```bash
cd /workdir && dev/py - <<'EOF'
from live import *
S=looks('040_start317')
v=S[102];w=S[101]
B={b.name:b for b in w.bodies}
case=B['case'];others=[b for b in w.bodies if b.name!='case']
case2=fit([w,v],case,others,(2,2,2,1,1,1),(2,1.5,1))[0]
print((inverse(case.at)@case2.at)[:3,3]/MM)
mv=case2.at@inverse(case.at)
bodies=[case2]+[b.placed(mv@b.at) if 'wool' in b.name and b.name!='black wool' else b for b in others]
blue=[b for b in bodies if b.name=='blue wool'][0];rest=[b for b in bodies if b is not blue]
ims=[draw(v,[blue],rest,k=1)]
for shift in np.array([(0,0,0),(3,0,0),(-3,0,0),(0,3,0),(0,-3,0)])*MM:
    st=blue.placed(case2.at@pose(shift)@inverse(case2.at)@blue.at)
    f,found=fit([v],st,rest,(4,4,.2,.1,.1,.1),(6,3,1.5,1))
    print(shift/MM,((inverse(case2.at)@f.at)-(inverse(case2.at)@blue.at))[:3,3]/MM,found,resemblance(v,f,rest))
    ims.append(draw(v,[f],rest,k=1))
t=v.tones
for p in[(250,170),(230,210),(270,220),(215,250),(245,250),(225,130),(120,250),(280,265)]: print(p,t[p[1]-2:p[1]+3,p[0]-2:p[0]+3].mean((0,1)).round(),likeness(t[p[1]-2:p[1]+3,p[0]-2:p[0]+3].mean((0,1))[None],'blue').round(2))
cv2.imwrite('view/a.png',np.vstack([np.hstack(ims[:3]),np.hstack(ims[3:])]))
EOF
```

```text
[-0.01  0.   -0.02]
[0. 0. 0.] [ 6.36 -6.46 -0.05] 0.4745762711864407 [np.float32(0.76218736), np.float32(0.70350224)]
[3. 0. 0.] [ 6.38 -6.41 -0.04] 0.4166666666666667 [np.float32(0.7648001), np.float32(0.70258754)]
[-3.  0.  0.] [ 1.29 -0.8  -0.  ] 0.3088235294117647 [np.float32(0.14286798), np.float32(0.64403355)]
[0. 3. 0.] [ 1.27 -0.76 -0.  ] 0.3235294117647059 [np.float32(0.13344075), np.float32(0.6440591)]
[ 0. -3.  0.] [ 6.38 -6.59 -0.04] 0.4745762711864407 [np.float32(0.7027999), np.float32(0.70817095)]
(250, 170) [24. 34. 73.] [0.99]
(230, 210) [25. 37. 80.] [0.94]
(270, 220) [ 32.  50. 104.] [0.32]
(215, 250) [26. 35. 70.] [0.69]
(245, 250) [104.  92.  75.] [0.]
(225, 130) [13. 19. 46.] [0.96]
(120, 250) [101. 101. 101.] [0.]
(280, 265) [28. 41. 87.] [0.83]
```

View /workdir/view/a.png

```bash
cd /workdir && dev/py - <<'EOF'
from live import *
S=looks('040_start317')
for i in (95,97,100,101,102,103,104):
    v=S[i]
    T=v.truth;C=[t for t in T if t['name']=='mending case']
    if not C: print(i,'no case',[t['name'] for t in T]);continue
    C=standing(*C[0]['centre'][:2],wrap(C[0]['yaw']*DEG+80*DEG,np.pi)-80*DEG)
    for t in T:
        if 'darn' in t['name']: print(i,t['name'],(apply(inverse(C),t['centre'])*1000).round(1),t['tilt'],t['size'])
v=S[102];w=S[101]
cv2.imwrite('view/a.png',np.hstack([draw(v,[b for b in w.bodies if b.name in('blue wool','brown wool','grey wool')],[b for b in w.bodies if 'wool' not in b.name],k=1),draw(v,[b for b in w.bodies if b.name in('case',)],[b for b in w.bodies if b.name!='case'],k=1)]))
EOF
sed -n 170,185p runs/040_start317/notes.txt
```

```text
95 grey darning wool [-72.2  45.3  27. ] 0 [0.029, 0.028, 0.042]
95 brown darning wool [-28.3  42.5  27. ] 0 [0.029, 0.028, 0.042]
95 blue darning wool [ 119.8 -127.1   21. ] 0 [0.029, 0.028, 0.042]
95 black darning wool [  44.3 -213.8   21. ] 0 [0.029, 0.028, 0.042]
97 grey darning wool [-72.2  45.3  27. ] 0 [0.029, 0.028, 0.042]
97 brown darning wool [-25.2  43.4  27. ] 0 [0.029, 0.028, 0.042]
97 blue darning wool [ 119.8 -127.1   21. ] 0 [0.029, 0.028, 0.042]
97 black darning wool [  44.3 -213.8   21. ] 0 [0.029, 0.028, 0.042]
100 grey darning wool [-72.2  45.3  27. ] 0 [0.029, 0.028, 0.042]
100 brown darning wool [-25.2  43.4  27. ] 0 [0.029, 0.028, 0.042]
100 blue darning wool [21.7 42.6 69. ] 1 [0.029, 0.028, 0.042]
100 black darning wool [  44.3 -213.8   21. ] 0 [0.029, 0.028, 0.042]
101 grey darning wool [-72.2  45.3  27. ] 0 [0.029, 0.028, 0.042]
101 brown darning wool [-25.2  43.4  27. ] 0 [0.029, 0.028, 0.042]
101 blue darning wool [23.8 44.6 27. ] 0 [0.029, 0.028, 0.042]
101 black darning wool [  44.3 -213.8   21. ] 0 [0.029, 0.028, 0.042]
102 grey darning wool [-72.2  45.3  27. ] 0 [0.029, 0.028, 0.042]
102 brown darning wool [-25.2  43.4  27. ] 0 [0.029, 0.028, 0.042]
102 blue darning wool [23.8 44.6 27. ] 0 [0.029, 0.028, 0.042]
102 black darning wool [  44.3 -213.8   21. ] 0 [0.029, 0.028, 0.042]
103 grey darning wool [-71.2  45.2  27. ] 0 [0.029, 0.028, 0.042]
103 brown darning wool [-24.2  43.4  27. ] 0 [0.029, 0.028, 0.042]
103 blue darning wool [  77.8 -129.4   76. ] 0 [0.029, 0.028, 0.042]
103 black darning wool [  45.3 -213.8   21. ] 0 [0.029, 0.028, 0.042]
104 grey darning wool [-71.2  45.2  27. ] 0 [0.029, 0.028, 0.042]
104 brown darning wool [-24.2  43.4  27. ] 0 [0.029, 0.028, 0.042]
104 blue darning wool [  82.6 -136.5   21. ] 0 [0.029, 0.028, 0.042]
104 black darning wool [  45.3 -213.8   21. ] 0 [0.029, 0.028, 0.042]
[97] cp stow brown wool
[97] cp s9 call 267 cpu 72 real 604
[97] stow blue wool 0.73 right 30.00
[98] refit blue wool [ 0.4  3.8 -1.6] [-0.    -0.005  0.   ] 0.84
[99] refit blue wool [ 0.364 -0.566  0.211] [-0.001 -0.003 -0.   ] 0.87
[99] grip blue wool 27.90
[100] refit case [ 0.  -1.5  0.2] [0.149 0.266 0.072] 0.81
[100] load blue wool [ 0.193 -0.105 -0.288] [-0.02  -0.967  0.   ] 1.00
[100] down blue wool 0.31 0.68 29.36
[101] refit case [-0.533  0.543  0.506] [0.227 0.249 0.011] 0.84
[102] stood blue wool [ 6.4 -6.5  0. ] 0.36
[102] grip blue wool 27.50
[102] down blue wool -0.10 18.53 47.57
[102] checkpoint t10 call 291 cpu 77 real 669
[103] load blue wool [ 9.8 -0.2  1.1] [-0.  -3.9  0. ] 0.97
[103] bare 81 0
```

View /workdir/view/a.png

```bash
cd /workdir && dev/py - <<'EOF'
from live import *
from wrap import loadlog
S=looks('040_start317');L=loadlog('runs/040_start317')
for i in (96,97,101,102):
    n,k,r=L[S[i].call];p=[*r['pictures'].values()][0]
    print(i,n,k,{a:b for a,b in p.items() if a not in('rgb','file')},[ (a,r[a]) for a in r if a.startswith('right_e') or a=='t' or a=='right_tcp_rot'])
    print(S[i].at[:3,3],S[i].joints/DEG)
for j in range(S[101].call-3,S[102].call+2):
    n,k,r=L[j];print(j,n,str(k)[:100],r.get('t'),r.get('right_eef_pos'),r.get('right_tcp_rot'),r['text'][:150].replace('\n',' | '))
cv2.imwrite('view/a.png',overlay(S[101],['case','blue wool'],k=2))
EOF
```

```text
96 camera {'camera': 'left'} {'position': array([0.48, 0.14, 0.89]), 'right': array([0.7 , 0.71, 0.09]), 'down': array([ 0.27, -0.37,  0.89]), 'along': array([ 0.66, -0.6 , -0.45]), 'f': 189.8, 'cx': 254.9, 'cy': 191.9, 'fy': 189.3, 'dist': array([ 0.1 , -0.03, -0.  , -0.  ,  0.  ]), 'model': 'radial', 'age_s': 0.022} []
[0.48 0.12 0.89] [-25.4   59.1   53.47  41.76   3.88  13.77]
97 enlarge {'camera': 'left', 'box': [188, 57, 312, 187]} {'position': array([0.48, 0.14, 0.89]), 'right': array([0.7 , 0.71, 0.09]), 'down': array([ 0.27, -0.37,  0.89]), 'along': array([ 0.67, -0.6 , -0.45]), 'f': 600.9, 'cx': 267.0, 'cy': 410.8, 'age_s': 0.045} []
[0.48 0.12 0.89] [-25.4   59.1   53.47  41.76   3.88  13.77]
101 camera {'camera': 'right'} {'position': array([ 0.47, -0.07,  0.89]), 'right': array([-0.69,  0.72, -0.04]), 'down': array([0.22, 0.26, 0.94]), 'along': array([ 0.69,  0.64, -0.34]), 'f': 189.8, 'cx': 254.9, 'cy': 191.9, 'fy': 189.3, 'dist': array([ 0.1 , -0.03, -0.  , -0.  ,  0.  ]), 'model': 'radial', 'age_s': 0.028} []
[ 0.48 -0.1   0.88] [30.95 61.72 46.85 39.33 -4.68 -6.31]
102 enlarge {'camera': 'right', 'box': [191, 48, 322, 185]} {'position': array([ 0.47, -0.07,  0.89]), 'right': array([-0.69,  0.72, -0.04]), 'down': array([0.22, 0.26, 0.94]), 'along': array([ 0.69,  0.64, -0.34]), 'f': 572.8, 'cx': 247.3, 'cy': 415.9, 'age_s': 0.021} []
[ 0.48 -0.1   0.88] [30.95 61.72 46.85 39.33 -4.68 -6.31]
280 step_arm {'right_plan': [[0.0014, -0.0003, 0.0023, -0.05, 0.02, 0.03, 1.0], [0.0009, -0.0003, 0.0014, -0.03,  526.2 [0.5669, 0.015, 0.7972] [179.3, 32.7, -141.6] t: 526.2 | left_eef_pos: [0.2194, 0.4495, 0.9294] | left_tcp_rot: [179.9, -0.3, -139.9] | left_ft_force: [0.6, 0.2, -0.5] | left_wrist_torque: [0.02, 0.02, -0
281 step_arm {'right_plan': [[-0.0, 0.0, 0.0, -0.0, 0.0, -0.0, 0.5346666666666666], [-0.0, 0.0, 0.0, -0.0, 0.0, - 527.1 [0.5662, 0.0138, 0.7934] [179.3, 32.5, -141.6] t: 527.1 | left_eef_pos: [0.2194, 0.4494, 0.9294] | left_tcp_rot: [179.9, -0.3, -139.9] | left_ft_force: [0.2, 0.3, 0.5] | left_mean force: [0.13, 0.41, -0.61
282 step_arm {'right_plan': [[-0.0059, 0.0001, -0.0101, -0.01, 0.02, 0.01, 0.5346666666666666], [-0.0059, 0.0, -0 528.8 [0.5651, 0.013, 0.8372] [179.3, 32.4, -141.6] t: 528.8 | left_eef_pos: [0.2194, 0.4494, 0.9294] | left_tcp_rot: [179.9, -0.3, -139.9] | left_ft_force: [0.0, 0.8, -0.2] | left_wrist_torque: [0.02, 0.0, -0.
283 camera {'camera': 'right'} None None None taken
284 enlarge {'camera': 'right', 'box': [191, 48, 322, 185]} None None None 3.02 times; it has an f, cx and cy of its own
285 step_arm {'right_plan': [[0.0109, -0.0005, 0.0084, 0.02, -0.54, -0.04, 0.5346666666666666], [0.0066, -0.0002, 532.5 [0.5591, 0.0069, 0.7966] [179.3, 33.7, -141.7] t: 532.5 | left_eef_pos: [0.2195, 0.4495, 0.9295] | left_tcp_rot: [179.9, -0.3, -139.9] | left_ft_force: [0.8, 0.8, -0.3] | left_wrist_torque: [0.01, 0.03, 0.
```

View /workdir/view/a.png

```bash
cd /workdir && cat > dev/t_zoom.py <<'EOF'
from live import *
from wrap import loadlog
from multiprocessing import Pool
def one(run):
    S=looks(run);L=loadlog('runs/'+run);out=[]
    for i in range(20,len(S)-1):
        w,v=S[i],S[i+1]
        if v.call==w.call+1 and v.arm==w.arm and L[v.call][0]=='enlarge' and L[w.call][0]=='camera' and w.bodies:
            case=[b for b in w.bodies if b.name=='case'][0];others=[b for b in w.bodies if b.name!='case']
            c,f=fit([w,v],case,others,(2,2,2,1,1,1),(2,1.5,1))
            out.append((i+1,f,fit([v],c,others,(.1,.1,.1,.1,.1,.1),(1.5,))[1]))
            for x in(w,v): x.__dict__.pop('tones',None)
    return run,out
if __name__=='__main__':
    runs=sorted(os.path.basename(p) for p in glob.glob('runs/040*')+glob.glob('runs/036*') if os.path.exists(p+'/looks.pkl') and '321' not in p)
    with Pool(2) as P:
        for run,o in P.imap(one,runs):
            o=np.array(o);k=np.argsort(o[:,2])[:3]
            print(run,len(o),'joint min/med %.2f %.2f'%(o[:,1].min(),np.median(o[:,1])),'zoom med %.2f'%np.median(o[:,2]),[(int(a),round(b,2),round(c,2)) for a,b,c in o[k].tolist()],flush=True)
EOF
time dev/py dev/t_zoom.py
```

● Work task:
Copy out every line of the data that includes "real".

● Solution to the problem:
[97] cp s9 call 267 cpu 72 real 604
[102] checkpoint t10 call 291 cpu 77 real 669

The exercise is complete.